震災時の医療ボランティア活動の中で、人に迷惑をかけまいと自分だけで問題を解決しようとし、孤独を抱え、ふさぎ込んでいく人々を見るにつけ、日本では他人に助けを求めない、というよりは、助けを求めることを否定している文化があるのではないかと思いあたりました。

『『頼る」スキルの磨き方』(KADOKAWA)。書影をクリックするとアマゾンのサイトにジャンプします

「忍耐=美徳」というよりも、「我慢できない=恥」と教えられていて、いつのまにか、自分で自分や家庭を守れないのは「失格」と思い込んでいるのではないでしょうか。真面目で努力家の人ほど、自分で自分を追いつめてしまいがちです。

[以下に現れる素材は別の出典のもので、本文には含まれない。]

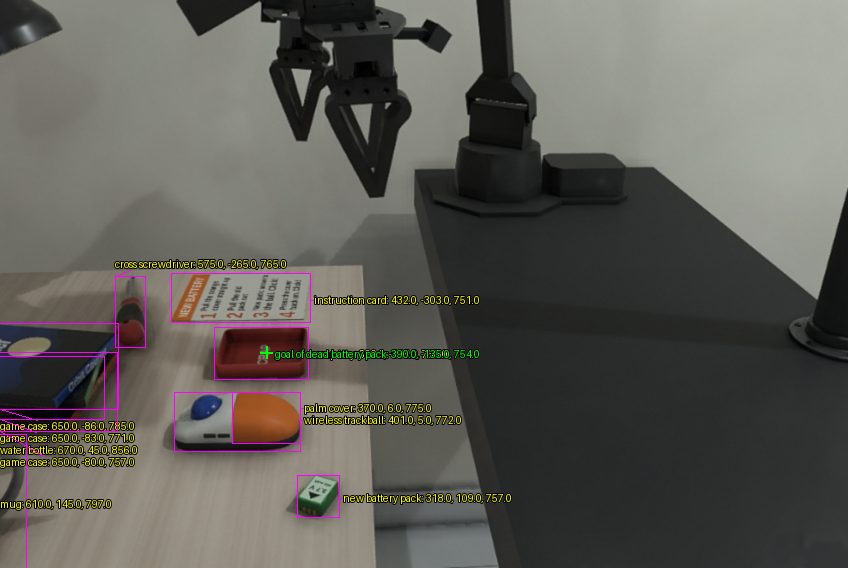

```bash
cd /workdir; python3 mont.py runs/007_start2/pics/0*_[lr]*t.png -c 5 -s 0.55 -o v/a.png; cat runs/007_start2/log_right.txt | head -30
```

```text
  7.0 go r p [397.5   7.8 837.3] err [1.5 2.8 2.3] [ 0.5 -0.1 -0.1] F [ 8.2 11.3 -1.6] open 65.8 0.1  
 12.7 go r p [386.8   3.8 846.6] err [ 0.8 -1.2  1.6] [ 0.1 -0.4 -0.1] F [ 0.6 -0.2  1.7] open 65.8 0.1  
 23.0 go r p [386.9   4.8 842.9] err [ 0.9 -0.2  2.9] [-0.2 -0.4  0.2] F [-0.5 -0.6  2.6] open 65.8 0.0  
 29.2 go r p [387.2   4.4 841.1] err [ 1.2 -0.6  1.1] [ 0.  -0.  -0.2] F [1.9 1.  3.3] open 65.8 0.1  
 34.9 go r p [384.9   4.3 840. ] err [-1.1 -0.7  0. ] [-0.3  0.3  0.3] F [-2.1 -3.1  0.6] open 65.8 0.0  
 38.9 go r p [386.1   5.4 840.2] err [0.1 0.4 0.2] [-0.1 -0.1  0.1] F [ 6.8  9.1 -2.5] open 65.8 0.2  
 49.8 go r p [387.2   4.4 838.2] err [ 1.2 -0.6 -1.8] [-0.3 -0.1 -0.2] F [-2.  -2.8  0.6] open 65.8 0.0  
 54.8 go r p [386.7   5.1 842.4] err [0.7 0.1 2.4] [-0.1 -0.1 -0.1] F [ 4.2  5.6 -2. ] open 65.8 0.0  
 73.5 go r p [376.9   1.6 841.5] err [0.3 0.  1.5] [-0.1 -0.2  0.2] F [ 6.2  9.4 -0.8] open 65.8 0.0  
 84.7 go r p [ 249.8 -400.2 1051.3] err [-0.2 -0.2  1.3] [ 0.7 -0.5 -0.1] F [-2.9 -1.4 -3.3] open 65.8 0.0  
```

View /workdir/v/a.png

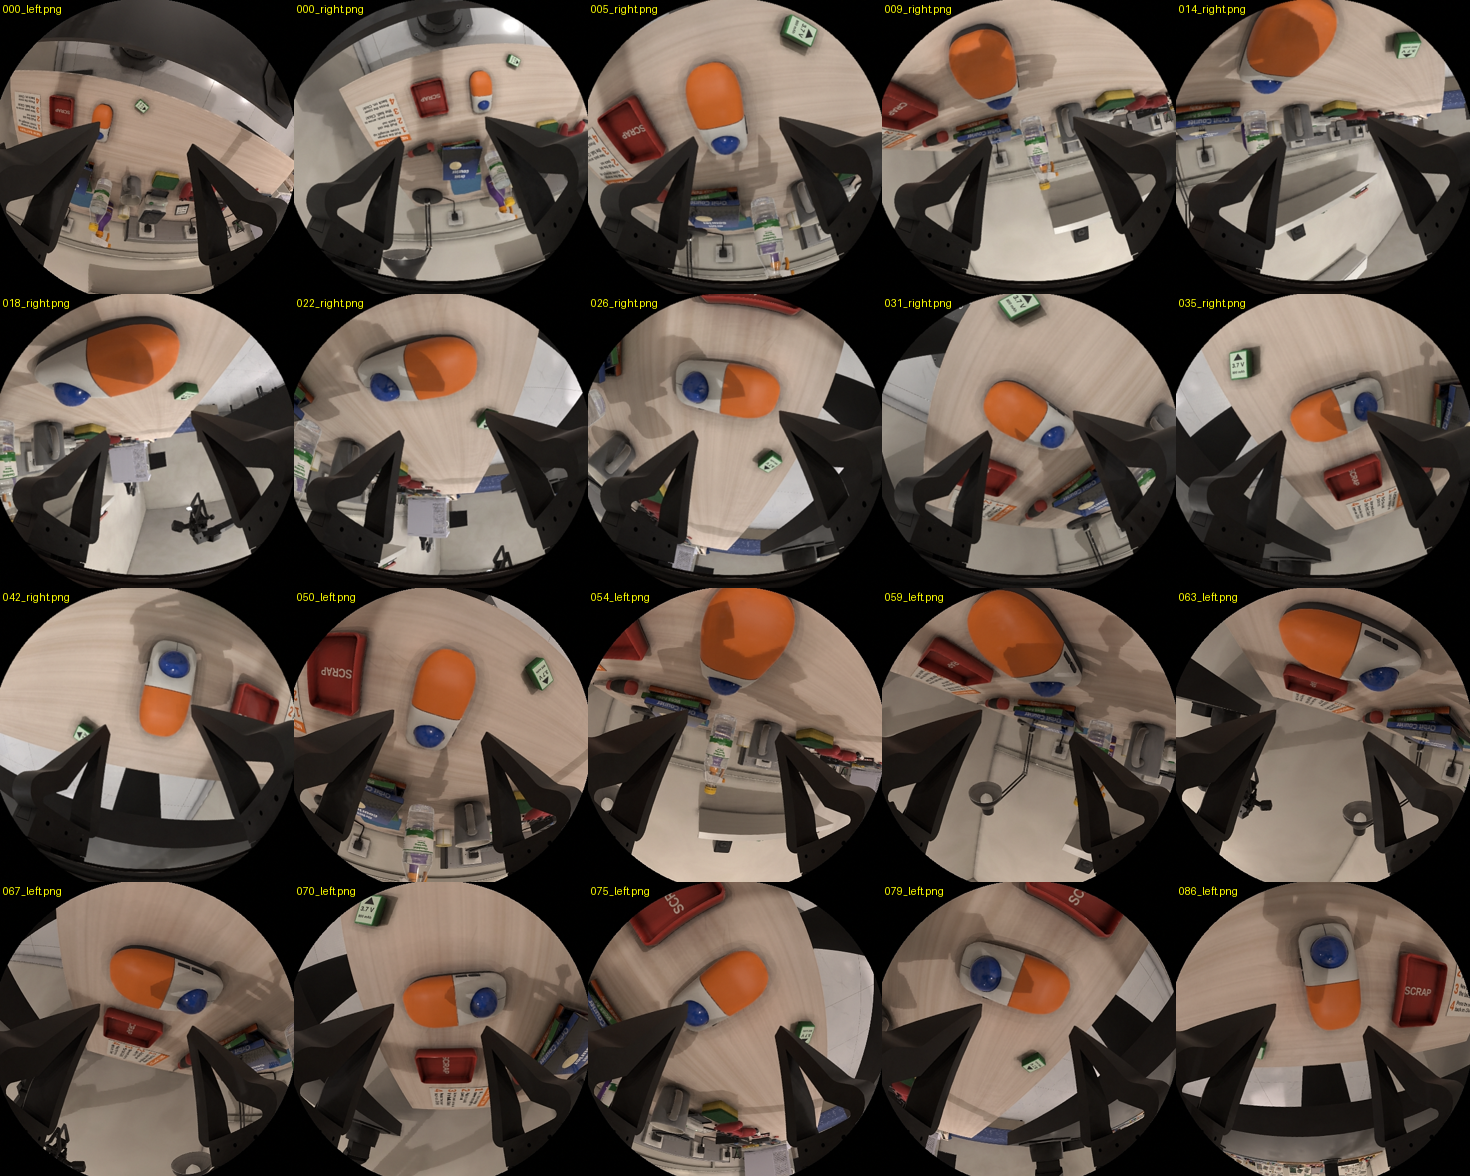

一方的に「助けを求めている」とだけ考えると「申し訳ない……」と遠慮してしまいそうになりますが、人に頼ることと、人に迷惑をかけるということとはまったく違います。

力になってもらった後、相手に感謝する、喜ぶ、など、モノでは代わりにならない心という大きな価値をお返しすることができれば、WIN-WINの関係になりえます。

そして、人の力を借りた分、頑張ろう、恩返しをしようと努力すれば、今度は頼ってもらえるようになり、誠実さと善意のよい循環を生み出すことになるのです。そのためにも、「上手に助けを求める+たっぷり感謝する+大いに喜ぶ」をセットにして、「助け合い」ではなく、双方向性の「頼り合い」を、あなたから始めてみませんか。